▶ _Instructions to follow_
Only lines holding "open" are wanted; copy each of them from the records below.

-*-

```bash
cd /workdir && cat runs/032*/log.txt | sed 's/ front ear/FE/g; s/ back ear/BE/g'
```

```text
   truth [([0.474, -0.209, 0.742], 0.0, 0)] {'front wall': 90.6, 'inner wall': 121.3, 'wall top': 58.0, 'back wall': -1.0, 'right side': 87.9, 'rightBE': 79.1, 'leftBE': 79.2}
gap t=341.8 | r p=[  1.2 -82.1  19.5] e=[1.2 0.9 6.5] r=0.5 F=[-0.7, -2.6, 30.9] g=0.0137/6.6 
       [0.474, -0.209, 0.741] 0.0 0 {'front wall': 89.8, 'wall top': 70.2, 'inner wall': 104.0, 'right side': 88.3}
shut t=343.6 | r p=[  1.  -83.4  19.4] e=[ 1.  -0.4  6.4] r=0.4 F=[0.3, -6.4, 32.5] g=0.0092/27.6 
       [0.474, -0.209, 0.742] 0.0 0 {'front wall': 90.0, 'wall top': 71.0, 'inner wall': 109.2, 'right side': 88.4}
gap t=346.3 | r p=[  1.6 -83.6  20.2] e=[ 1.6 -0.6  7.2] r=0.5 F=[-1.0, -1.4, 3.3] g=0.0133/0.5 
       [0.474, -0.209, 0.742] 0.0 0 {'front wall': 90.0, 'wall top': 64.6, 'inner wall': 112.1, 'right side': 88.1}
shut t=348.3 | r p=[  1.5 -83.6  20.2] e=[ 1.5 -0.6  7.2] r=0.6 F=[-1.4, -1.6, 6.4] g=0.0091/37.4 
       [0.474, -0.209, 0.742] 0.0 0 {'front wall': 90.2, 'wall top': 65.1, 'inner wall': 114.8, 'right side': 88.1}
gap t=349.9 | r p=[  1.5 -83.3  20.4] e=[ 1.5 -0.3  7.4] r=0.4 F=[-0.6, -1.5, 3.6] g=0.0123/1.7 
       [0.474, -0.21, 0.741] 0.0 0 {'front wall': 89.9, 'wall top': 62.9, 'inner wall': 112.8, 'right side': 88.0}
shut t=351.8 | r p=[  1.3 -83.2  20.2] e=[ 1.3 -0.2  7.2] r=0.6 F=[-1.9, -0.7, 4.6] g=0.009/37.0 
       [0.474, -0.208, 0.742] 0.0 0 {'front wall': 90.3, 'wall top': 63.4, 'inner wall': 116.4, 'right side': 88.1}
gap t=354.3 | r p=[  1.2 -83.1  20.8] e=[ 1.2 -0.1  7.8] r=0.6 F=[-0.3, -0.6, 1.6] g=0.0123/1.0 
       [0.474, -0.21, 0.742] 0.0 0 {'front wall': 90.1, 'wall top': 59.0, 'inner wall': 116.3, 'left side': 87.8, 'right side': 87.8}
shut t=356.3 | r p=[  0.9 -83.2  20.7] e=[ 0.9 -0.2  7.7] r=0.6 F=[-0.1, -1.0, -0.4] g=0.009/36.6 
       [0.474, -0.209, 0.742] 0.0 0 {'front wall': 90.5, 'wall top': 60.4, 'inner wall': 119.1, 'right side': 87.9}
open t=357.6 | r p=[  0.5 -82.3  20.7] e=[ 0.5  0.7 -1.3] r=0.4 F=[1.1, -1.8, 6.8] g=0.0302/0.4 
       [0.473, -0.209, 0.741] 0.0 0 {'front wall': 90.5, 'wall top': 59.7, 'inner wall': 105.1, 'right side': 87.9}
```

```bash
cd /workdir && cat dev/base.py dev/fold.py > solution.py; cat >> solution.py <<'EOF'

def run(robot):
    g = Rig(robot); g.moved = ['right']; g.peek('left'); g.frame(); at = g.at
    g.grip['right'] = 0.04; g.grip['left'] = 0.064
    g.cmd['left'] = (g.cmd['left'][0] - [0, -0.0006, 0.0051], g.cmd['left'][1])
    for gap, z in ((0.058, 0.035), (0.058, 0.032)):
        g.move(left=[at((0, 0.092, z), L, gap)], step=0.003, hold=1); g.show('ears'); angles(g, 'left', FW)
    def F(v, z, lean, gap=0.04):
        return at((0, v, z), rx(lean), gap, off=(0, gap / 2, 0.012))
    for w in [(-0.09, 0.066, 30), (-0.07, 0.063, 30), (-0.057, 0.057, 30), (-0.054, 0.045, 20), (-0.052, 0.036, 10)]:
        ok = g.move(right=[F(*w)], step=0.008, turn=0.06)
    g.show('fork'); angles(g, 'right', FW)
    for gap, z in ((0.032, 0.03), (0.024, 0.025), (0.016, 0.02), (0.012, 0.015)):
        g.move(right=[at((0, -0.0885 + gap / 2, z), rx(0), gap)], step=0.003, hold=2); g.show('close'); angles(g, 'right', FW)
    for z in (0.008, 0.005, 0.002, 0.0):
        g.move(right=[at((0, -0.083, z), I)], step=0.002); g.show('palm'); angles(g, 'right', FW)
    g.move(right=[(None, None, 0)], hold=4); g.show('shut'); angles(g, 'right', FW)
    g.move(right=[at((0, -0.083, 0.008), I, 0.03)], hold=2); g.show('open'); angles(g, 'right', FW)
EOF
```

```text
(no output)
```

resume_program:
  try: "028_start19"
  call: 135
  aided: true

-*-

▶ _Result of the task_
open t=357.6 | r p=[  0.5 -82.3  20.7] e=[ 0.5  0.7 -1.3] r=0.4 F=[1.1, -1.8, 6.8] g=0.0302/0.4 
    g.move(right=[at((0, -0.083, 0.008), I, 0.03)], hold=2); g.show('open'); angles(g, 'right', FW)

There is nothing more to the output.